The current United States tax code allows some of the nation’s largest corporations to pay federal corporate income tax.
In fact, at least 55 of the largest companies in the United States have not paid federal corporate income tax on their 2020 profits, according to the Institute for Taxation and Economic Policy. Companies include names like Whirlpool, FedEx, Nike, HP and Salesforce.
“If a large, highly profitable company does not pay federal income tax, we have a real fair problem in our hands,” said Matthew Gardner, a senior associate at the Tax and Taxation Agency, CNBC. Economic Policy (ITEP) said.
In addition, it is completely legal and within the limits of the tax code, corporations end up not paying federal corporate income tax, resulting in billions of dollars in revenue loss to the US government.
” [There’s] A bucket of tax incentives for companies that are intentionally on the tax code. Overall, they cost the federal government about $ 180 billion each year. By comparison, corporate taxes bring in $ 370 billion a year, “said Sai-Huang, executive director of the NYU Tax Law Center, citing the Tax Foundation’s research at CNBC.
CNBC has approached FedEx, Nike, Salesforce and HP for feedback. They refused to provide the report or did not respond before it was released.
The 55 companies cited by ITEP would have paid a total of $ 8.5 billion. Instead, they withdrew $ 3.5 billion in taxes and withdrew a total of $ 12 billion from the US government, the company said. The figures do not include companies that paid only some of these taxes, but not all.
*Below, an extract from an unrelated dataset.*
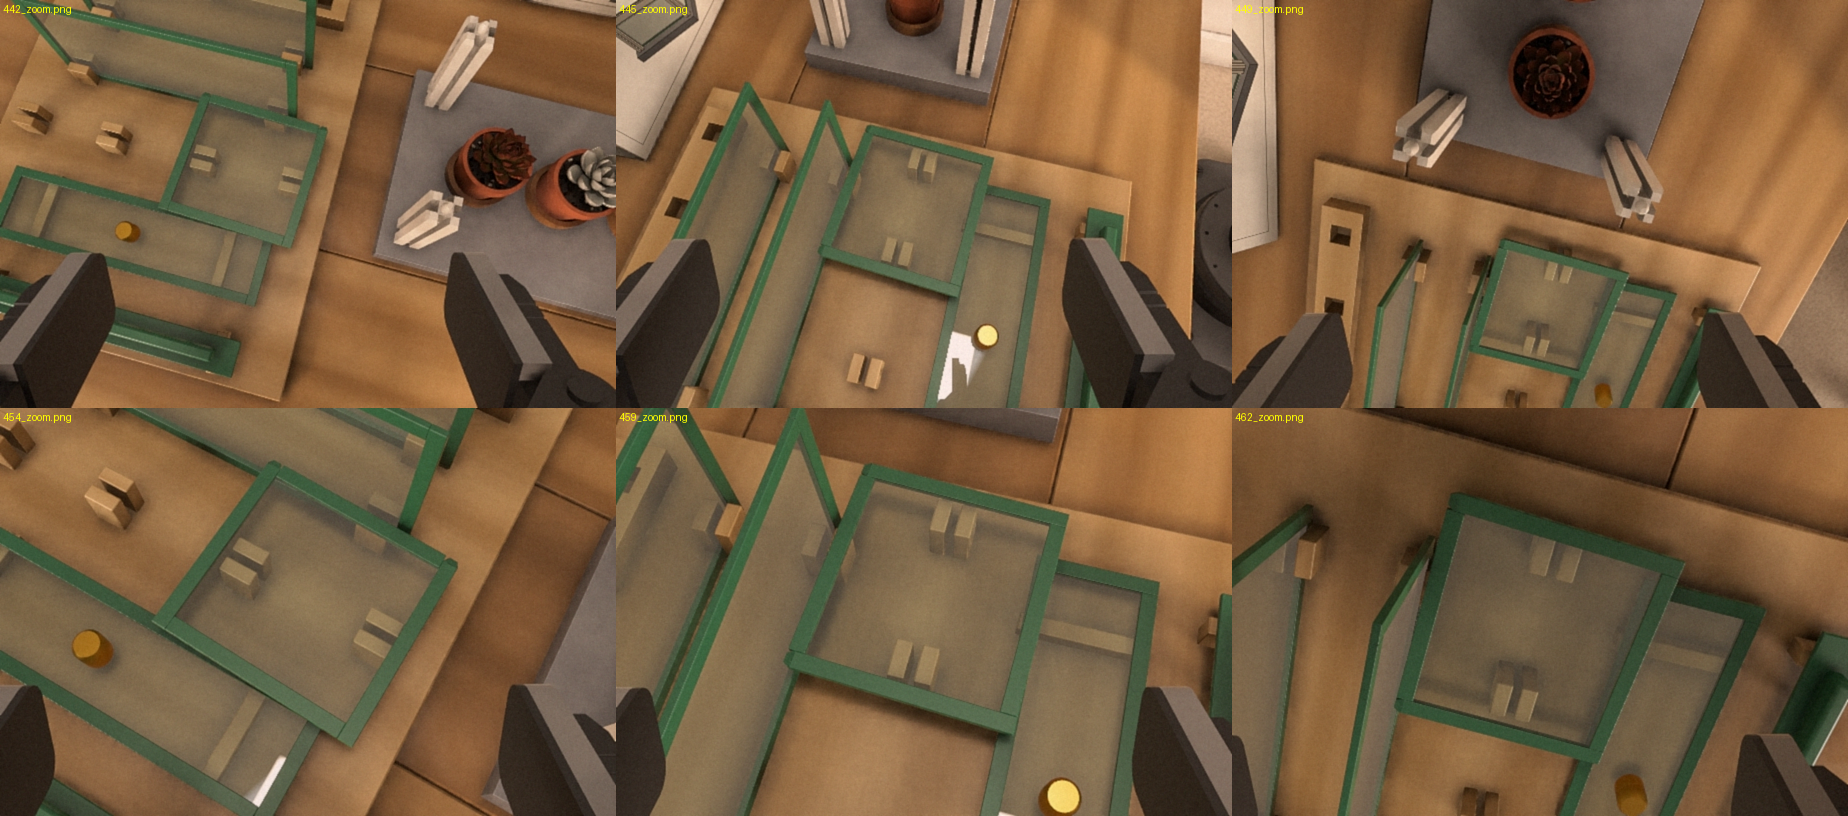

“The fundamental problem here is that companies have two different ways of calculating their profits,” Garrett Watson, a senior policy analyst at the Tax Foundation, told CNBC. “The amount of profit that companies can declare for financial purposes will be very different from the profit they declare [for tax purposes.] ⁇
Some tax expenditures come in a variety of forms, with some businesses taking advantage of rules that allow them to reduce their effective tax rate.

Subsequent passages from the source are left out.